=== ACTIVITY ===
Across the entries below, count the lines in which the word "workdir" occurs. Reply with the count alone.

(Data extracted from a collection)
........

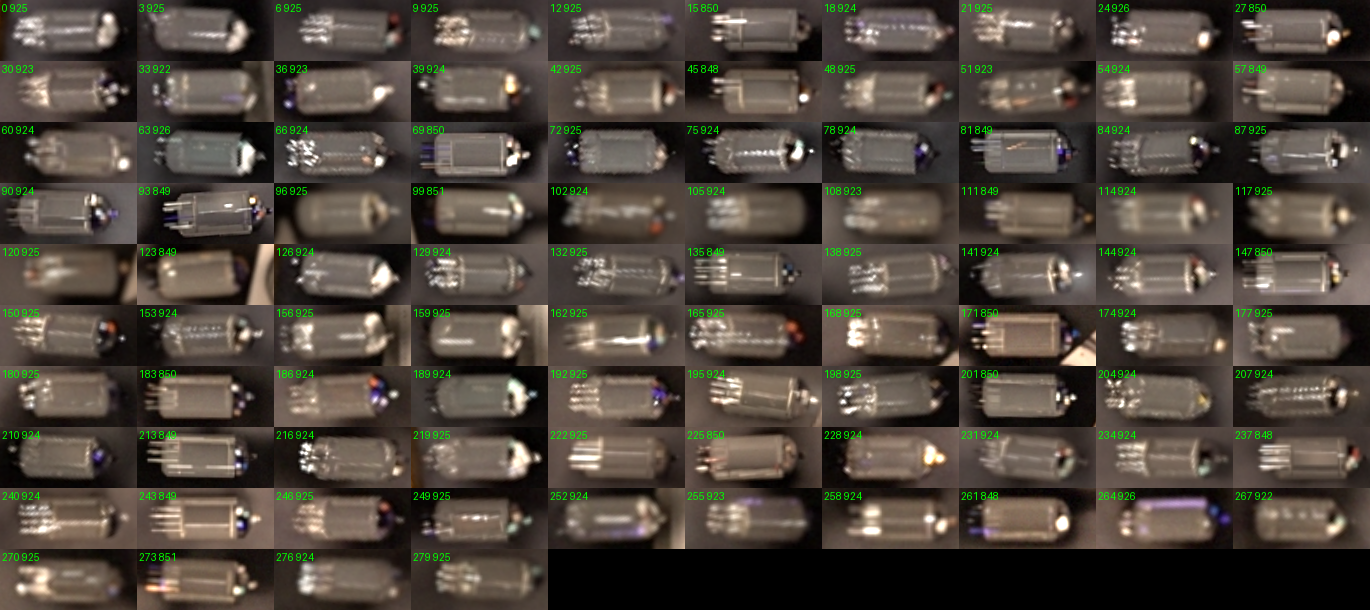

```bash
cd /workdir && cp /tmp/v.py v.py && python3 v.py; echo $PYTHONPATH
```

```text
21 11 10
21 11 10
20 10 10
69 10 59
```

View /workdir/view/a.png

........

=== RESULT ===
2